Abstimmung im EU-Parlament Czarnecki muss wegen Nazi-Vergleichs seinen Posten räumen

Straßburg · Ryszard Czarnecki ist als Vizepräsident des EU-Parlaments abgewählt worden. Der Pole hatte eine Abgeordnete beschimpft. Die Abwahl ist die erste in der Geschichte des EU-Parlaments.

 Ryszard Czarnecki.

Ryszard Czarnecki.

Foto: rtr, VK/SAA/

Das Europäische Parlament hat am Mittwoch für die Absetzung seines polnischen Vizepräsidenten Ryszard Czarnecki gestimmt. 447 Abgeordnete sprachen sich für die Amtsenthebung aus, 196 dagegen. Damit wurde die erforderliche Zweidrittelmehrheit erreicht. Es ist das erste Mal in der Geschichte des EU-Parlaments, dass ein Amtsträger nach Artikel 21 der Geschäftsordnung abgewählt wurde.
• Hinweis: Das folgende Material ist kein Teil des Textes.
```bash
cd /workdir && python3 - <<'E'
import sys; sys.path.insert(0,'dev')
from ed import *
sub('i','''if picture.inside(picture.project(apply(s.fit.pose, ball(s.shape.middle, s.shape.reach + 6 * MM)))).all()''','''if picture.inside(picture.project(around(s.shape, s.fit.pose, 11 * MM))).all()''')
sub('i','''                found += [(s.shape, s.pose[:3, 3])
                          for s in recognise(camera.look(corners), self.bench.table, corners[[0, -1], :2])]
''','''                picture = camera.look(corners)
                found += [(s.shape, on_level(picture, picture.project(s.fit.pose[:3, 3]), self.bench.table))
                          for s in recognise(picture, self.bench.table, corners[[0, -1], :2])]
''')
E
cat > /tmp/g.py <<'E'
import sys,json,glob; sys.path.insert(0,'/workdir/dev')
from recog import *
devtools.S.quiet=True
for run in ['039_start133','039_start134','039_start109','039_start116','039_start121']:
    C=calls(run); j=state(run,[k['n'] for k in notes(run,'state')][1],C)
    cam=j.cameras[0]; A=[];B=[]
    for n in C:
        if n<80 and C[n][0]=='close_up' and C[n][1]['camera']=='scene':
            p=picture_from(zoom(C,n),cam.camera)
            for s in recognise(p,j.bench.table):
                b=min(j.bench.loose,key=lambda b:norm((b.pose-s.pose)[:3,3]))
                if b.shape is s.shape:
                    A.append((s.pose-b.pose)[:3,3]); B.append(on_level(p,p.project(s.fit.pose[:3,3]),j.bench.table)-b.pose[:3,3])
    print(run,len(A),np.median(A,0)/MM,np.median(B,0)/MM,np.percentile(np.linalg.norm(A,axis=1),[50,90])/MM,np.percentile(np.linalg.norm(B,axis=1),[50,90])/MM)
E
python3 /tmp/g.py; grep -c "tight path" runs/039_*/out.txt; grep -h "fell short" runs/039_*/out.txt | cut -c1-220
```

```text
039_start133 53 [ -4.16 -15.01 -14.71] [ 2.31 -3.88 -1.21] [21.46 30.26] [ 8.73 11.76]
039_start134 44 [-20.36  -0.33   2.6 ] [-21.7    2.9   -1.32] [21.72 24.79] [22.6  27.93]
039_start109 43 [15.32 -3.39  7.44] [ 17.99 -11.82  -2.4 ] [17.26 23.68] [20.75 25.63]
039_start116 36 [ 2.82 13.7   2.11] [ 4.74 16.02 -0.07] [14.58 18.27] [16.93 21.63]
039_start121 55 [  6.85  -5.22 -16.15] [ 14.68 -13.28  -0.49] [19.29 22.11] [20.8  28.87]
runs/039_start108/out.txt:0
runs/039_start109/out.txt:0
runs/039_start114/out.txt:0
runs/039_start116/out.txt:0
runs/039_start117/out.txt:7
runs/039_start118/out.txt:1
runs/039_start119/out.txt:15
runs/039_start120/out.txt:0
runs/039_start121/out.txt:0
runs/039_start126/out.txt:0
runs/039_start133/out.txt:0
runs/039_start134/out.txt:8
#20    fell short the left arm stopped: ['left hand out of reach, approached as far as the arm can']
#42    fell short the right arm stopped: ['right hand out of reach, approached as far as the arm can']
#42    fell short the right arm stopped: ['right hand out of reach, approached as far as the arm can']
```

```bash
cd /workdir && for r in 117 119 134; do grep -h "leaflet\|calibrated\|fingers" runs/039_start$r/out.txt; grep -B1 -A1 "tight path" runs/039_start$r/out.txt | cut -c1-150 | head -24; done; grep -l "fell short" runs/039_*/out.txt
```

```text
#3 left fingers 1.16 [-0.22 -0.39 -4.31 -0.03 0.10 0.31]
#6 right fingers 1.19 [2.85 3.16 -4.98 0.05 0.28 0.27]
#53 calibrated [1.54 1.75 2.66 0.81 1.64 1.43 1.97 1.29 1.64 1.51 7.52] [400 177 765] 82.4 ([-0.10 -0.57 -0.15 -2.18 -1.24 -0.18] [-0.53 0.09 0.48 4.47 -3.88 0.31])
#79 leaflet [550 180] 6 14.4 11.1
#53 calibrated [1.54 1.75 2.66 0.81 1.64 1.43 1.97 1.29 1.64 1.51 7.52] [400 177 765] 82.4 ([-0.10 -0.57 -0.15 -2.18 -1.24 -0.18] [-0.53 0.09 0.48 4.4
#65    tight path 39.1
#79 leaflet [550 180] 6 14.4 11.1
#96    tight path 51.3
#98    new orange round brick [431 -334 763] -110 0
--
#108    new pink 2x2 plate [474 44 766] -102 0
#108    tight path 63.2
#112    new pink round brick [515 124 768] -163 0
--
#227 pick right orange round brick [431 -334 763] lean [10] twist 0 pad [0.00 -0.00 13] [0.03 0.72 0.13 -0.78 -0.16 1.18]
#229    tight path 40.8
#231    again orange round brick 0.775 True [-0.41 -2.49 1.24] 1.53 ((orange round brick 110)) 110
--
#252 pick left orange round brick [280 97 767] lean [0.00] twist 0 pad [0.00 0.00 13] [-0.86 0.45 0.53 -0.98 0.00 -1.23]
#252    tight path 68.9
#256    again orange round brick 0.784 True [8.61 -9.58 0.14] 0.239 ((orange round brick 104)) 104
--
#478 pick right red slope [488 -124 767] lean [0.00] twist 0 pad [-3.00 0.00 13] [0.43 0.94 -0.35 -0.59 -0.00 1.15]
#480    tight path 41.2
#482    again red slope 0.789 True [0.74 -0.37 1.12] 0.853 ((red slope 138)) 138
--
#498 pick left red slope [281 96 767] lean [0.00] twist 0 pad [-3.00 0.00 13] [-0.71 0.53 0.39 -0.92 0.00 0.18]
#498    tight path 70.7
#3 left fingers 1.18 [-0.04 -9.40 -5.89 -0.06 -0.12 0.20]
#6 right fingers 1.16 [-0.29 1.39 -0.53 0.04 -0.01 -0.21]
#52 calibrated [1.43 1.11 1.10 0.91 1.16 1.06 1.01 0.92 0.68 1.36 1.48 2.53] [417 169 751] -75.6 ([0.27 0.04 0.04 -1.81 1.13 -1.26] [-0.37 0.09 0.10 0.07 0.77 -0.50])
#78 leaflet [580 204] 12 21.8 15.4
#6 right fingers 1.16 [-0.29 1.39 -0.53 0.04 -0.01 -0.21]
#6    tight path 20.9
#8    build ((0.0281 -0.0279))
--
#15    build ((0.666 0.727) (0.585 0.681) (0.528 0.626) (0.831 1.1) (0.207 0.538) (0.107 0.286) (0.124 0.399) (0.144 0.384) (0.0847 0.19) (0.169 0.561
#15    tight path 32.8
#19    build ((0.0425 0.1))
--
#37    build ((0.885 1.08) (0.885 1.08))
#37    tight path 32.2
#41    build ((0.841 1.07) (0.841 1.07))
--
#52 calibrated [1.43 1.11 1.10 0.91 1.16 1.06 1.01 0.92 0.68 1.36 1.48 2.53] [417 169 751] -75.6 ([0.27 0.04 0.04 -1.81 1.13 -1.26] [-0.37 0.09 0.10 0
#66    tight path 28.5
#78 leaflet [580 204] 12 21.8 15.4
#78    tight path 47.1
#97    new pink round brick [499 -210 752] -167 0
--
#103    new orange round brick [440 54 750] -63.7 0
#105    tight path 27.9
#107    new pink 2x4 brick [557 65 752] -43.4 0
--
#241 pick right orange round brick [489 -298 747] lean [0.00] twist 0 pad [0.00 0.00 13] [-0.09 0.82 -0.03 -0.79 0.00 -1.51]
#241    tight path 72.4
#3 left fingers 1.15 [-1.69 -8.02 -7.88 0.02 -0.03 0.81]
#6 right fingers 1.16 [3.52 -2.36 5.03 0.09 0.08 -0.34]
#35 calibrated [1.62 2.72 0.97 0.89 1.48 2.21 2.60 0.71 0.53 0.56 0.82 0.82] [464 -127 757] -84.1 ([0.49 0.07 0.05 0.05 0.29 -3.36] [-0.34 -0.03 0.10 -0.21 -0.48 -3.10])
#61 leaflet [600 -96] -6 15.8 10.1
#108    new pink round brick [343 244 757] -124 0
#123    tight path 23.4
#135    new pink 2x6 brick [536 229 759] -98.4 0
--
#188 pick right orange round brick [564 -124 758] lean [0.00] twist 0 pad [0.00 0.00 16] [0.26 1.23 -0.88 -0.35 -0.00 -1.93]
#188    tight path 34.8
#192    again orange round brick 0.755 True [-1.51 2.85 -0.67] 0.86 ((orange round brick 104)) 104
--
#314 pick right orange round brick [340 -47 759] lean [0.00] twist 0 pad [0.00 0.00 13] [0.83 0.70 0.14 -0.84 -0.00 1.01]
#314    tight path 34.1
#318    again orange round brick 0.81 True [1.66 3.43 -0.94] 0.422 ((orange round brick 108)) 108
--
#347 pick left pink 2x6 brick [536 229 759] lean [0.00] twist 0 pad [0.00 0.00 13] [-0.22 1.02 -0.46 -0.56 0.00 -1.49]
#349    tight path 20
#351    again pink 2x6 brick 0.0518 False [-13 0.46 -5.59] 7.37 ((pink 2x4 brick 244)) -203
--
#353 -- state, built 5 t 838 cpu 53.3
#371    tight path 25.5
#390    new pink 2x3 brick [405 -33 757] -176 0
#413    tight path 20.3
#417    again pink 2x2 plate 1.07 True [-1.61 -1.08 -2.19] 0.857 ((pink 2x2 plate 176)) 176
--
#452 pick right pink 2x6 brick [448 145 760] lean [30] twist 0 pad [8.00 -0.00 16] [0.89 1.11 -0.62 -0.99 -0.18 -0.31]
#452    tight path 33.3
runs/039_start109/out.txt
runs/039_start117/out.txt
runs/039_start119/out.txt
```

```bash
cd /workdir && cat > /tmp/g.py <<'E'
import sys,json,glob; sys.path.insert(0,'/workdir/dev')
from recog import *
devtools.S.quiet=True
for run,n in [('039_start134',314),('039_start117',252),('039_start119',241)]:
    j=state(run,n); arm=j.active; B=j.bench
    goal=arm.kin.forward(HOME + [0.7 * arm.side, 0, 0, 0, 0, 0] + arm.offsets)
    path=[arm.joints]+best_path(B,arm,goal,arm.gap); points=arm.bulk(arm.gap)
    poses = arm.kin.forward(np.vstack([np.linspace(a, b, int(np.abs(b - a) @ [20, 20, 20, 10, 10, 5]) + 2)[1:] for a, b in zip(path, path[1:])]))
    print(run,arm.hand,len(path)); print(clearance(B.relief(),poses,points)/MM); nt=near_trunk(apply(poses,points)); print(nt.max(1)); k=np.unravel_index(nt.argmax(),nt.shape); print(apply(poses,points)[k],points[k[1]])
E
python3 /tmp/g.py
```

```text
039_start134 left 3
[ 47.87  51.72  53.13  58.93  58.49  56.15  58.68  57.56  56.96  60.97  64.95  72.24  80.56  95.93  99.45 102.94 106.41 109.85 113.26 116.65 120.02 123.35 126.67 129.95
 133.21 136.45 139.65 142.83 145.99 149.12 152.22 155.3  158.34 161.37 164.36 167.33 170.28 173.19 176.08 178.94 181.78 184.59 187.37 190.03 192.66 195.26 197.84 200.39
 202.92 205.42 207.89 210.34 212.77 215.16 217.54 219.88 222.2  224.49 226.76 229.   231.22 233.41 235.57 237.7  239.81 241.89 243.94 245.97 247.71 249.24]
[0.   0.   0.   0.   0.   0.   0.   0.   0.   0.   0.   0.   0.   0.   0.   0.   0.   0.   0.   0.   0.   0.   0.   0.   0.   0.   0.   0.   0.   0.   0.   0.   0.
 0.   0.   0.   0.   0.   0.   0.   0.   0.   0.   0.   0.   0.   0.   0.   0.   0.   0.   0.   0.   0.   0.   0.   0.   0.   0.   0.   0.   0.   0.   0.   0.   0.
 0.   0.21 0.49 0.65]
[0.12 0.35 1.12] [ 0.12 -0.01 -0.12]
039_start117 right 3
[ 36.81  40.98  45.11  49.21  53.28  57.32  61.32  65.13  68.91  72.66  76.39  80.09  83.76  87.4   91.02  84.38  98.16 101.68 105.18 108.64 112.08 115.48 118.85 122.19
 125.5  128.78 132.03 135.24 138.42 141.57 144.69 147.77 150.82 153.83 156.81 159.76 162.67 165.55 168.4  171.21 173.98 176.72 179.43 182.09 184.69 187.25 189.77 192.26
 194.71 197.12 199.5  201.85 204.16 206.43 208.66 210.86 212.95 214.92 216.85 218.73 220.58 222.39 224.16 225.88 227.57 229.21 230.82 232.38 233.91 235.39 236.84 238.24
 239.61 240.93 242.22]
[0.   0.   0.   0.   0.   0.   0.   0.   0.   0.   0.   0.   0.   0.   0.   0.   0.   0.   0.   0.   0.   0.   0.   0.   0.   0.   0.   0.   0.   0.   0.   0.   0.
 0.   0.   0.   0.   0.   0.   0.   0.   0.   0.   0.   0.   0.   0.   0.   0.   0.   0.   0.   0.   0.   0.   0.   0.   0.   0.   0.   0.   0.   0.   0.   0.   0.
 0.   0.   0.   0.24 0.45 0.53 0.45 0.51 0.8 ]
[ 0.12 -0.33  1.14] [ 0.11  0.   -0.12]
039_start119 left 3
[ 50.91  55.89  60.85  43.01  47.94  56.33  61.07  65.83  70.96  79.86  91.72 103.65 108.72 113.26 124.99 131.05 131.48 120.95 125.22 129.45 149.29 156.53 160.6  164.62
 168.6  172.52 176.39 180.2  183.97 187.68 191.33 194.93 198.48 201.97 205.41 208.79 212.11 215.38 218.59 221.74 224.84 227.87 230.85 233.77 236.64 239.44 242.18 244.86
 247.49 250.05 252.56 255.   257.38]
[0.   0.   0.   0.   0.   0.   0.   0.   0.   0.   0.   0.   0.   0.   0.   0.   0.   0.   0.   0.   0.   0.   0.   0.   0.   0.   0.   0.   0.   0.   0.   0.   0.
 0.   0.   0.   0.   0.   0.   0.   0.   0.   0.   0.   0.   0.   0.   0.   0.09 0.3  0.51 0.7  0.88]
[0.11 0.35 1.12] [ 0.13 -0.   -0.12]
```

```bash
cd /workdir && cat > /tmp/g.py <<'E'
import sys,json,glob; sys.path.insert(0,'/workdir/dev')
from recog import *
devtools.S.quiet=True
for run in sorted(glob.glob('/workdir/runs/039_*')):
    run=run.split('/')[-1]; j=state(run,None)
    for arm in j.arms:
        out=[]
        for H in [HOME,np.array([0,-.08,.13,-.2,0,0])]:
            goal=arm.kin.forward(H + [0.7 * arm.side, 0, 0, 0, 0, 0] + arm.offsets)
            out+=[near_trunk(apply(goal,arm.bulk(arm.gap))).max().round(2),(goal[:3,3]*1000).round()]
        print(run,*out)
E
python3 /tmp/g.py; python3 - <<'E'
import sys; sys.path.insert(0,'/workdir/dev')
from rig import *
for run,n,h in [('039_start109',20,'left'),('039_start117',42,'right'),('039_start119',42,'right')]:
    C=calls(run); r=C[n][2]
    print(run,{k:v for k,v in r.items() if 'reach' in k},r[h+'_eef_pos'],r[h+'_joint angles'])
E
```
Czarnecki hatte die polnische Abgeordnete Roza Thun mit einer Nazi-Kollaborateurin verglichen, nachdem sie die polnische Regierung kritisiert hatte. Thun sagte einem deutschen Fernsehsender, die Staatsführung bewege Polen in Richtung einer "Diktatur". Czarnecki bezeichnete die Abgeordnete daraufhin als "Szmalcownik", ein abwertender polnischer Ausdruck für Polen, die während der deutschen Besatzung im Zweiten Weltkrieg Juden an die Nazis verrieten.

"Andere Mitglieder mit Nazi-Parolen zu attackieren, ist ein No Go", twitterte der EU-Abgeordnete Jo Leinen (SPD) am Morgen vor der Abstimmung. Czarnecki müsse als Vizepräsident zurücktreten. Angestoßen hatten die Abwahl die Fraktionschefs der EVP, der Sozialdemokraten, Liberalen und Grünen. Es sei unangebracht, dass Czarnecki als Parlamentsvizepräsident weiterhin Sitzungen des Plenums leite, hieß es. Der Vorsitzende der EVP-Fraktion im EU-Parlament, Manfred Weber, sagte, er wolle sich nicht von Czarnecki repräsentieren lassen. Czarnecki habe sich bereits mehrfach nicht angemessen verhalten und etwa Europa mit der Sowjetunion verglichen.

Nach der Abstimmung bezeichnete Czarnecki den Schritt gegen ihn als "antipolnisch" und sagte, er bereue nicht, Polen gegen Oppositionspolitiker zu verteidigen, die das Land im Ausland kritisierten. Er sei seinen Ansichten treu geblieben. Das EU-Parlament teilte mit, dass der Schritt nicht gegen Polen gerichtet sei. Czarnecki war einer von 14 Vizepräsidenten des EU-Parlaments und wird diesem weiter als Abgeordneter angehören.

Die Beziehungen zwischen Polen und der Rest-EU sind seit geraumer Zeit angespannt. Eine Justizreform in Polen ist bei der EU-Kommission auf heftige Kritik gestoßen.